This thesis is devoted to the characterization of the biological effects of non-activated mesenchymal stem cells (MSCs) exometabolites on the manifestations of the fibrotic process on the experimental model of tetrachloromethane fibrosis and to elucidate the contribution of individual immunological indicators to these effects.
MSCs are a population of highly plastic cells that take part in regenerative processes and regulation of body homeostasis. The mechanisms of their action can be divided into contact (direct intercellular contacts) and distant (excretion of a wide range of exometabolites). MSCs can also differentiate into cells of the damaged tissue in small quantities. Numerous biological and even clinical effects of stem cells have been shown. The regulatory effect of exometabolites (secretome) of stem cells has been studied much less than contact interactions. Elucidating the role of the secretome is important both for understanding the mechanism of stem cells action and for their practical application in biotechnology. The use of the secretome is not related to the potential risk of living cell therapy and solves most bioethical problems.
Exometabolites secreted by MSCs contain soluble components – cytokines, chemokines, growth factors – and vesicles (miRNAs), and are collectively called the secretome. The influence of LPS, inflammatory cytokines, activates MSCs and changes the profile of their secretome, which cannot be reliably predicted. The study of the biological effect of the secretome of non-activated MSCs, obtained under relatively standardized conditions, was almost never carried out. To understand the mechanism of action and potential use of secretome components, it is advisable to develop effective and relatively inexpensive methods of fractionating, e.g., membrane filtration.
Liver fibrosis was chosen as an experimental model. A liver disease is a common cause of death in the world. The main pathological process in these diseases is exactly fibrosis with a potential transition to a cirrhosis. Although the liver has a high capacity for regeneration, in conditions of intense fibrosis accompanied by persistent inflammation, the recovery of damaged tissue is ineffective. It is important to search for substances and compositions that can effectively shift the balance of "fibrosis–regeneration" towards the latter process and reduce inflammatory manifestations.
Persistent inflammation is a factor that supports the fibrotic process, and cells of the immune system can produce an excess of pro-inflammatory cytokines, causing a "cytokine storm" that leads to tissue damage. There are probably other immunological mechanisms supporting liver fibrosis. One of the mechanisms of MSCs action and their secretome is exactly the immunomodulatory and anti-inflammatory effect. The study of the MSCs secretome effect on the dynamics of inflammation changes, the intensity of antibody production, the phagocytic activity of neutrophils and cellular reactions in the model of delayed type hypersensitivity allows to obtain the data necessary for a comprehensive understanding of their antifibrotic action. So, the topic of the thesis is relevant and will help to solve the problems of practical application of MSCs.

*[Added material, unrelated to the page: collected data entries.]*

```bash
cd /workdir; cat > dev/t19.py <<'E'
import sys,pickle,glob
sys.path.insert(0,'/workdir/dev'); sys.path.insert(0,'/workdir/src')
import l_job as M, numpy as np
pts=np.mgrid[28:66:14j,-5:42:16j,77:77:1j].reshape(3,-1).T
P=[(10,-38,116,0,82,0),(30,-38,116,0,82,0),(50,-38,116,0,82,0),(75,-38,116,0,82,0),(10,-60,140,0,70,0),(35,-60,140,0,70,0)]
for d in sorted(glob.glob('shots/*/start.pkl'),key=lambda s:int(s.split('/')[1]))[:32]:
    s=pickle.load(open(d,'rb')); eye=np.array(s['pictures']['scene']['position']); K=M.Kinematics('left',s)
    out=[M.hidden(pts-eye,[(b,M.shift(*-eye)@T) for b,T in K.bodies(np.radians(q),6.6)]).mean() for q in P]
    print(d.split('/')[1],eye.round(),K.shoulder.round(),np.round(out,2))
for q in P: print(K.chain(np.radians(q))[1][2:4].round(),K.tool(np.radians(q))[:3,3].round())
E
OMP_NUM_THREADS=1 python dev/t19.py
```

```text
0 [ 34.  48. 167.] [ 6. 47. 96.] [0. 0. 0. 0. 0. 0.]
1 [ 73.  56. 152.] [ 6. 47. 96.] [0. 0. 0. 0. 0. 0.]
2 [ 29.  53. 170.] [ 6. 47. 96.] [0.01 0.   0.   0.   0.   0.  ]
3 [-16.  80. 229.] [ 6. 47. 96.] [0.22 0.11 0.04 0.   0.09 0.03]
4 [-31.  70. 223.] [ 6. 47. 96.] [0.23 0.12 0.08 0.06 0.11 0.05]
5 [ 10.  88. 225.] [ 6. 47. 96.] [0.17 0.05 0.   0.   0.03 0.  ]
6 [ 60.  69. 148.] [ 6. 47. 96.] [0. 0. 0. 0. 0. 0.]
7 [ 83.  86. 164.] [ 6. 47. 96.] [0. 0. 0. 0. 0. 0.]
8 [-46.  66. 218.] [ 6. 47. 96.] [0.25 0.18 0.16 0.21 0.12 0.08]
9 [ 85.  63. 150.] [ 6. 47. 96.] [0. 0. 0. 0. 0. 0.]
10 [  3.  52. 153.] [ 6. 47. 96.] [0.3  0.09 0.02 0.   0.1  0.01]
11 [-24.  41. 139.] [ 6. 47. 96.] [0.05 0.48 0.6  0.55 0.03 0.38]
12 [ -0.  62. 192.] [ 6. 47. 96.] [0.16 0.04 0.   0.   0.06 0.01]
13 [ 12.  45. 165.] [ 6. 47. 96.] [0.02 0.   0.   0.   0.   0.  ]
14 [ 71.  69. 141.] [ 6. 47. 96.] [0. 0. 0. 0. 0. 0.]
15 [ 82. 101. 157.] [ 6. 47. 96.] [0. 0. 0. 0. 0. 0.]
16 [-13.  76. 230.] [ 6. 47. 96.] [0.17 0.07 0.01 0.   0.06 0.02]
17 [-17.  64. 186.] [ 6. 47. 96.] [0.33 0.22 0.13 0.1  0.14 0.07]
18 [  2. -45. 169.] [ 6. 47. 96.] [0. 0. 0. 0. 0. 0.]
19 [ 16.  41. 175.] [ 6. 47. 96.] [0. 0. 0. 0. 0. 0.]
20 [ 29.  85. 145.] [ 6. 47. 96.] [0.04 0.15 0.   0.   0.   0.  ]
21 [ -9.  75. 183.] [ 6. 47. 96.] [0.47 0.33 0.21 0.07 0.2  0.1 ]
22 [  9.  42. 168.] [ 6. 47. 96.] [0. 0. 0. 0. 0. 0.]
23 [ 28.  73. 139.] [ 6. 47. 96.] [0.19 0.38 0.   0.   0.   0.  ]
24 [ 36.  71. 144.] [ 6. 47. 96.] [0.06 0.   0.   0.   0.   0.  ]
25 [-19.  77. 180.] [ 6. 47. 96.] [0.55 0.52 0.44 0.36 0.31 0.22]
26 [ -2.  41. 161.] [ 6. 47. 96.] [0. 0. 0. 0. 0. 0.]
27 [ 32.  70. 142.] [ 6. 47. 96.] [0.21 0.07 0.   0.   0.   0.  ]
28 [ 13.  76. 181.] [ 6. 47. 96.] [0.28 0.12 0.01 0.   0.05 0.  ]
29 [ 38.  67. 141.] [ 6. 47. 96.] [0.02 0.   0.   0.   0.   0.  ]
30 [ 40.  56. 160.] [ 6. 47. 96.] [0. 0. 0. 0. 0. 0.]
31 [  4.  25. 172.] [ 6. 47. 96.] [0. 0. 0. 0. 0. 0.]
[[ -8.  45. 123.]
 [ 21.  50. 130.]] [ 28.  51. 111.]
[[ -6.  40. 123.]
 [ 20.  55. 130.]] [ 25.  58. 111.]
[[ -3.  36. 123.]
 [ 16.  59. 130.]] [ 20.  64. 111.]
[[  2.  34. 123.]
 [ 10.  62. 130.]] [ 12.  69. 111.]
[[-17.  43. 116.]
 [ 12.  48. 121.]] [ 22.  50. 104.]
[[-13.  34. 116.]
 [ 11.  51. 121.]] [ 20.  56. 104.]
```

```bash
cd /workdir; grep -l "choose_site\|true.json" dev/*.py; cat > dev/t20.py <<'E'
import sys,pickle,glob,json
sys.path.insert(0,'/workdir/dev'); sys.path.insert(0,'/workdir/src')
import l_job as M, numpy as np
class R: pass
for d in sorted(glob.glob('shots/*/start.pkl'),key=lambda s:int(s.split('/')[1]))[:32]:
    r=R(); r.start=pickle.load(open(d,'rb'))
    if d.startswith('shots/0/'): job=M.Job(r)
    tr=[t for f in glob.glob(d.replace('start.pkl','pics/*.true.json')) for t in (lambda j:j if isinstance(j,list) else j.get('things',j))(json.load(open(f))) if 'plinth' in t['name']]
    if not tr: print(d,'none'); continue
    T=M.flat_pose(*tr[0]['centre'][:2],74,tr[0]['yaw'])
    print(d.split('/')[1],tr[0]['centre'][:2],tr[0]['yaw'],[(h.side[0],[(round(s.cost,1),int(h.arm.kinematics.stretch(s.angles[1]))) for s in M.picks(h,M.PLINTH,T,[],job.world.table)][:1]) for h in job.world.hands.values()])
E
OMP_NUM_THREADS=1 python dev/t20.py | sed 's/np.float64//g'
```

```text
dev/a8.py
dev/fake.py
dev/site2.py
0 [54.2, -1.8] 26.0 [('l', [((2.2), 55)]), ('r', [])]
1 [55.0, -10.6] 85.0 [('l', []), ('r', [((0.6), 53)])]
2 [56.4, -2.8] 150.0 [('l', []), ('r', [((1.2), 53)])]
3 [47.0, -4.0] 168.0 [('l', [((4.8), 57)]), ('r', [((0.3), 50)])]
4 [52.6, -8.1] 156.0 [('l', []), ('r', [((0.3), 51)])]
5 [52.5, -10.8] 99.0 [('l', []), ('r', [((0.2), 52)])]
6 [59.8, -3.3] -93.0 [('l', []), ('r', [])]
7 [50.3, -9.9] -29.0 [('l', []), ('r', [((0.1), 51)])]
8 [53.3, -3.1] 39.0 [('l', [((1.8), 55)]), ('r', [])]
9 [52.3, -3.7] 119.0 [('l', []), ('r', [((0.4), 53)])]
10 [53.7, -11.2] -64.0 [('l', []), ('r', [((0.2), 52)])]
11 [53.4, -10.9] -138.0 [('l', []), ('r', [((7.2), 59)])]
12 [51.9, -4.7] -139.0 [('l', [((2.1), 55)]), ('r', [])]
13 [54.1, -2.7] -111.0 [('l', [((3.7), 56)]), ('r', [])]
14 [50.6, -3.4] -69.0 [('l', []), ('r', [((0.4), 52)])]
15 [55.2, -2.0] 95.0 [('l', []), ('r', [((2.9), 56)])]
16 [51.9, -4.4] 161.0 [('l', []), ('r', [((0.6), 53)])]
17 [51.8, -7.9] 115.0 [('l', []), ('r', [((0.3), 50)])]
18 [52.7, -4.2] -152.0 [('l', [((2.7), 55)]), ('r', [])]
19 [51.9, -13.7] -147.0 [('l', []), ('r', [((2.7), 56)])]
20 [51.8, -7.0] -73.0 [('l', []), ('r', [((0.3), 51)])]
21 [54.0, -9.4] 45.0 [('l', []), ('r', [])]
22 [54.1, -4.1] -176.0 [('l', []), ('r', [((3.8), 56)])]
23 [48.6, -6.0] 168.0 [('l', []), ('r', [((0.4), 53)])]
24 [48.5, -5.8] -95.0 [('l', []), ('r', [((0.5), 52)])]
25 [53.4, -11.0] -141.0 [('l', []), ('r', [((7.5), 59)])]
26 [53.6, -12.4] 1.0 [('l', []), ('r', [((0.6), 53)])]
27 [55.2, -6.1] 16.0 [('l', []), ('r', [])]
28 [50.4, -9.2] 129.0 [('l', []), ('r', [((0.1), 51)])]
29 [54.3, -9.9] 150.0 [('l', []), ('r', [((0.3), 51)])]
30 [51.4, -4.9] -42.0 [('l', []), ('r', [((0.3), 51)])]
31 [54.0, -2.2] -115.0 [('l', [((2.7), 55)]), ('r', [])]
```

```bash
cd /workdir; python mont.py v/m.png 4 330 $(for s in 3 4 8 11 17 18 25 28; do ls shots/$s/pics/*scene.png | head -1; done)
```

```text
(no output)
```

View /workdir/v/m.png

A method for obtaining MSCs exometabolites of bone marrow origin has been developed and included cryogenic storage of cells. It is better to collect MSCs conditioned medium with exometabolites from cultures of passages 3–5, for 48h growth provided there are 5–6 million cells/ml. Exometabolites can be separated by mass by ultrafiltration.
A comparison of the secretome fractions absorption spectra shows a greater number of proteins in the whole fraction of the secretome and their difference from the control medium in amino acid composition.

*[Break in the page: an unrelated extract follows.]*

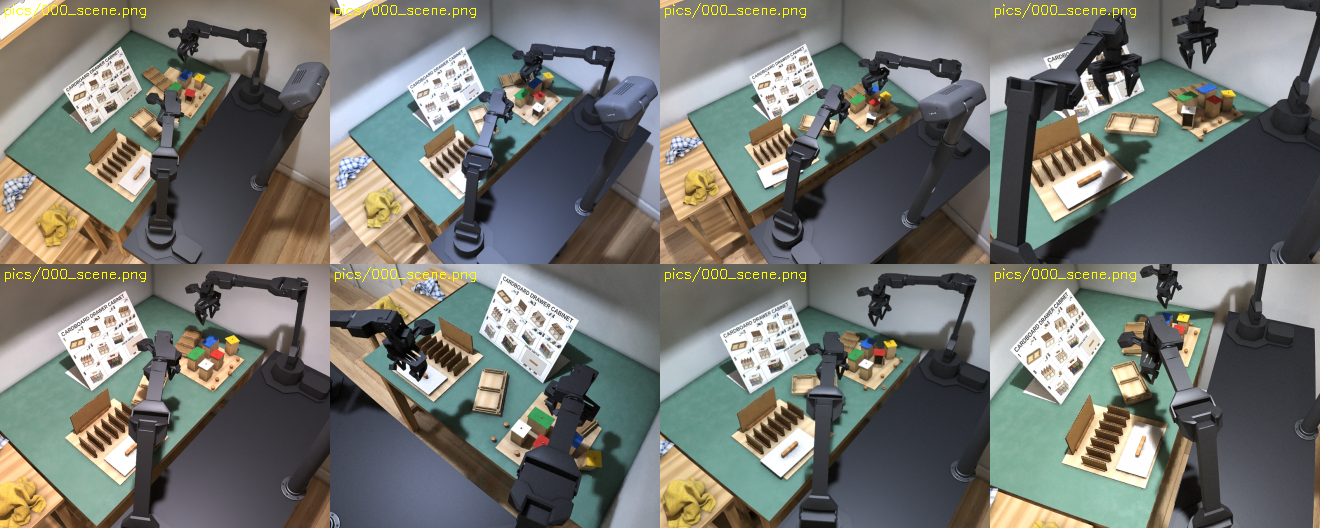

The xenogeneic MSCs exometabolites stimulate in vitro formation of a growth zone around liver fragments obtained from intact animals. The fraction with a mass <10kDa showed the highest activity, the fraction with a mass >30kDa showed the lowest one.
For the first time, the effect of the secretome with a mass <10kD on the fibrotic liver in vivo was studied. A decrease in endogenous intoxication by liver autolysis products, fibrotic processes and anemic manifestations were recorded. Compensatory enhancement of liver regenerative activity ex vivo was also observed.
Non-activated xenogeneic MSCs secretome enhances antibody production. The effect of i/m administration is more pronounced. MSCs exometabolites are able to compensate for the immunodeficiency state.
The impact of the MSCs secretome on cellular responses, on the contrary, is more pronounced in case of s/c administration. The secretome of xenogeneic non-activated MSCs has neither a suppressive nor an activating effect on the phagocytic activity of neutrophils.
MSCs exometabolites have a pronounced anti-inflammatory action, which begins later than the action of cyclooxygenase inhibitors and is more gradual.